Heaviest weight and size: 247 lb; size 14
Current weight and size: 137 lb; size 6
Aldith Diaz
52, Nashville; medical receptionist
Aldith's Slim-Down Stats
Her success: Lost 110 pounds; has kept it off for 9 1/2 years
How she did it: Weigh Down Method
Height: 5'2"
Heaviest weight and size: 198 lb; size 22
Current weight and size: 120 lb; size 4
WHAT PACKED ON THE POUNDS: Back-to-back babies. At times during each of her three pregnancies, from ages 21 to 27, Catherine Zanoni (pictured left) felt like she wasn't just eating for two—it was like she was eating for 12. "I ate with abandon," she says. "I'd eat a pint of Haagen-Dazs in one sitting." Zanoni gained about 60 pounds with each pregnancy, eventually tipping the scale at 247 pounds. A string of diets over the next 15 years still left her at 217.

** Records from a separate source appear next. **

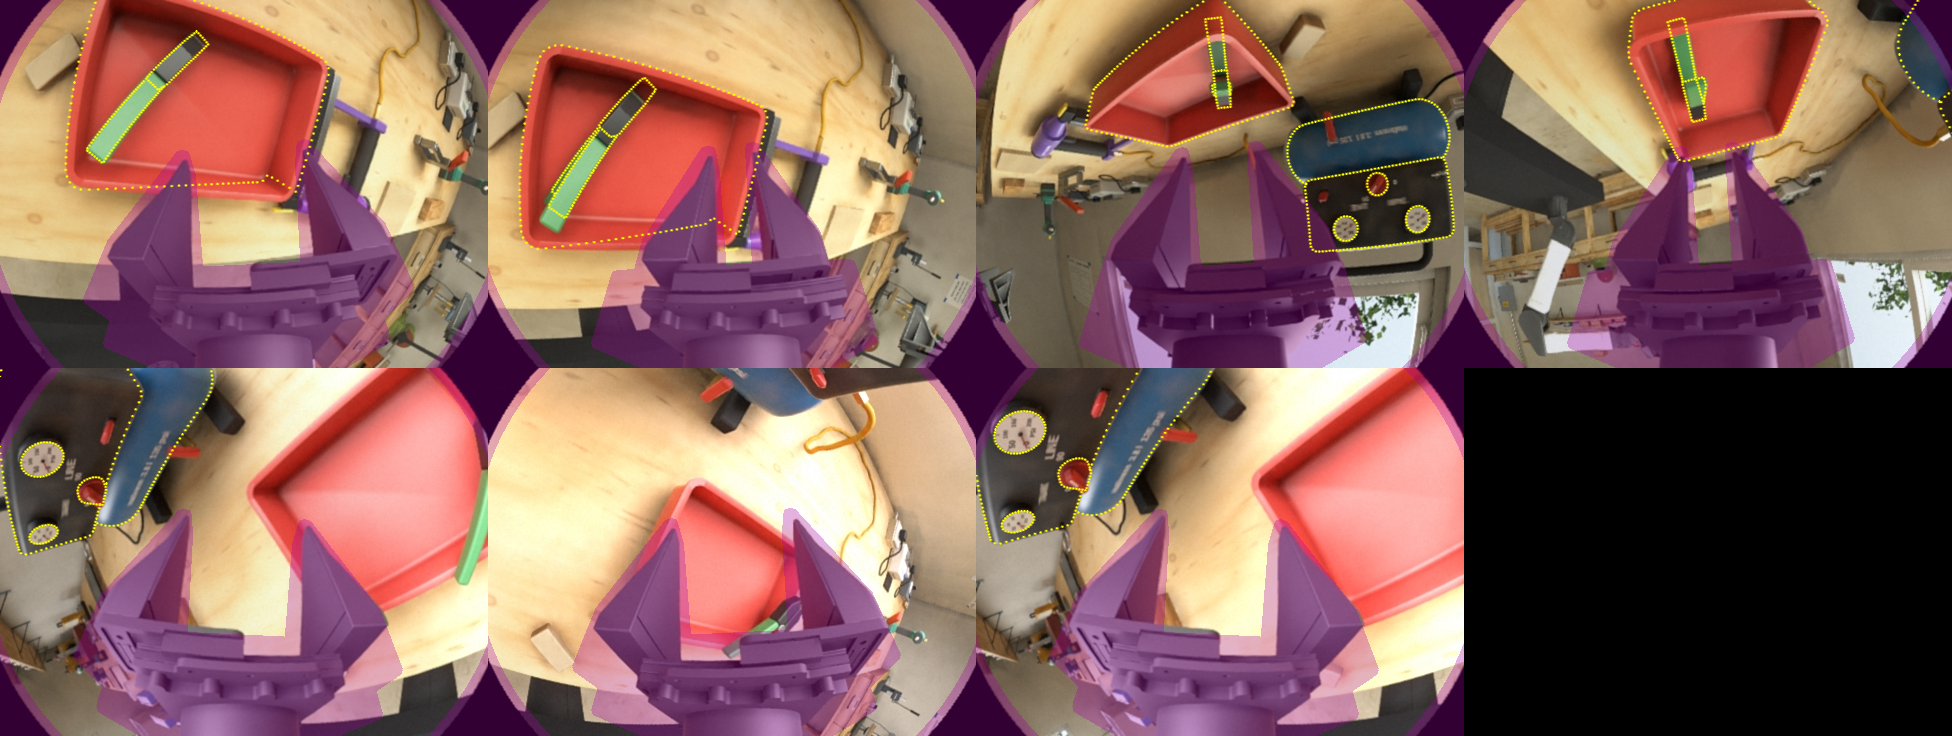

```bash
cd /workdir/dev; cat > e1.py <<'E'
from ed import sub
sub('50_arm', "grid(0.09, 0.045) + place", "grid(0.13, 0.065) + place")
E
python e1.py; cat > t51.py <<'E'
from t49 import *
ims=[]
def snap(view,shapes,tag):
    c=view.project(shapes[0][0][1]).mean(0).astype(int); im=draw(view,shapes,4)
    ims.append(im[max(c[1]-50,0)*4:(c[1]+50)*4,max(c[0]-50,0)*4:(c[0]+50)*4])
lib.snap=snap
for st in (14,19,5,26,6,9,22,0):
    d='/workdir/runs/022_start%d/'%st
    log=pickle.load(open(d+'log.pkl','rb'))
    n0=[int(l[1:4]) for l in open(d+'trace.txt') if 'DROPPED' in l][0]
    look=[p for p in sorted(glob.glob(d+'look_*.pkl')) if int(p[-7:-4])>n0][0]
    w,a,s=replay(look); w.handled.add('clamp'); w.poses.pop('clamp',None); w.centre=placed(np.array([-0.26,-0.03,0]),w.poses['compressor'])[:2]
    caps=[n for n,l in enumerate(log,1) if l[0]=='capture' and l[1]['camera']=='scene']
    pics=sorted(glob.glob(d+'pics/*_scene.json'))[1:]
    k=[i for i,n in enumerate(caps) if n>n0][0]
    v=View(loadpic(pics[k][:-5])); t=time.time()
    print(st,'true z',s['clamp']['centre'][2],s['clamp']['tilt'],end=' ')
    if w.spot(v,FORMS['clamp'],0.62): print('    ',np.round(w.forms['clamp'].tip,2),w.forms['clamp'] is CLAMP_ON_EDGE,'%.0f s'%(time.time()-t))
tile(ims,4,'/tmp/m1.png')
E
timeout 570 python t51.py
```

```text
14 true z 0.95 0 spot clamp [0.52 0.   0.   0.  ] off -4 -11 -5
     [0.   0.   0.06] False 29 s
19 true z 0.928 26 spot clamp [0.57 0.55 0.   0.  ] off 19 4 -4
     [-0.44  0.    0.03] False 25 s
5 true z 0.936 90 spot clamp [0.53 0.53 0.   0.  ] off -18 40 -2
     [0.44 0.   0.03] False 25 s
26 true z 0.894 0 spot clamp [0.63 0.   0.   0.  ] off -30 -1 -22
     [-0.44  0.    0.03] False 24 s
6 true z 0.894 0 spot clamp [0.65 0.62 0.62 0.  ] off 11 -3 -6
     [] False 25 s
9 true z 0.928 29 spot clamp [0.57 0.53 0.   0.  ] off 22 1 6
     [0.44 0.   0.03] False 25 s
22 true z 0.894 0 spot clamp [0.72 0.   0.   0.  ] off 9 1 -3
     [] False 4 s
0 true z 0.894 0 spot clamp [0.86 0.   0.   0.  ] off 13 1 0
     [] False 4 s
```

Aldith Diaz, whose childhood chub earned her the nickname Butterball by age 5, can relate. Although she lost about 30 pounds when she married at age 26, she put the weight back on with each of her three pregnancies, weighing 198 pounds by age 34. "All I wanted to do was eat and sleep," she recalls.
OUR LOWEST MOMENT: Realizing we were too tired to live our own lives. "I couldn't believe that reflection in the mirror was me," Zanoni says. "I felt hopeless." Diaz remembers listening to her kids tear through the house while she lay on the couch, too tired to stop them. "It just took too much effort."
WHAT FINALLY WORKED FOR US: The Weigh Down Method. Both devout Christians, Zanoni and Diaz were drawn to the Weigh Down Method, which uses biblical teachings and a spiritual emphasis to help participants become more mindful about their eating habits, rather than approaching diets as a mathematical equation. One of the main goals: switching the focus from food to faith. "I used to deal with my stress by plowing through a pan of brownies," says Zanoni, who began strictly following the WDM in 2001 because it doesn't force a prescribed set of food rules or preach regular exercise. "Now, when I feel stressed, I pray instead," she says. Over the next 2 years, she lost 80 pounds and has kept the weight off for more than 9 years.
Diaz, who dropped 30 pounds on a 30-day juice fast in February 1998, knew she needed to find a more sustainable way to reach her goal weight and began the WDM a few weeks later. Within a year of following the principles, Diaz dropped 50 pounds. "I ate only when my stomach growled and stopped when I was satisfied," says Diaz.
OUR "TAKE IT OFF, LEAVE IT OFF" SECRETS
Take the work out of working out. "I haven't gone to the gym in ten years, and I don't miss it one bit!" says Zanoni. "I stay active by running after my grandkids."
Eat your favorite foods first. "It helps me eat less overall without eliminating my high-fat favorites like ice-cream sundaes and chips and guacamole," says Diaz.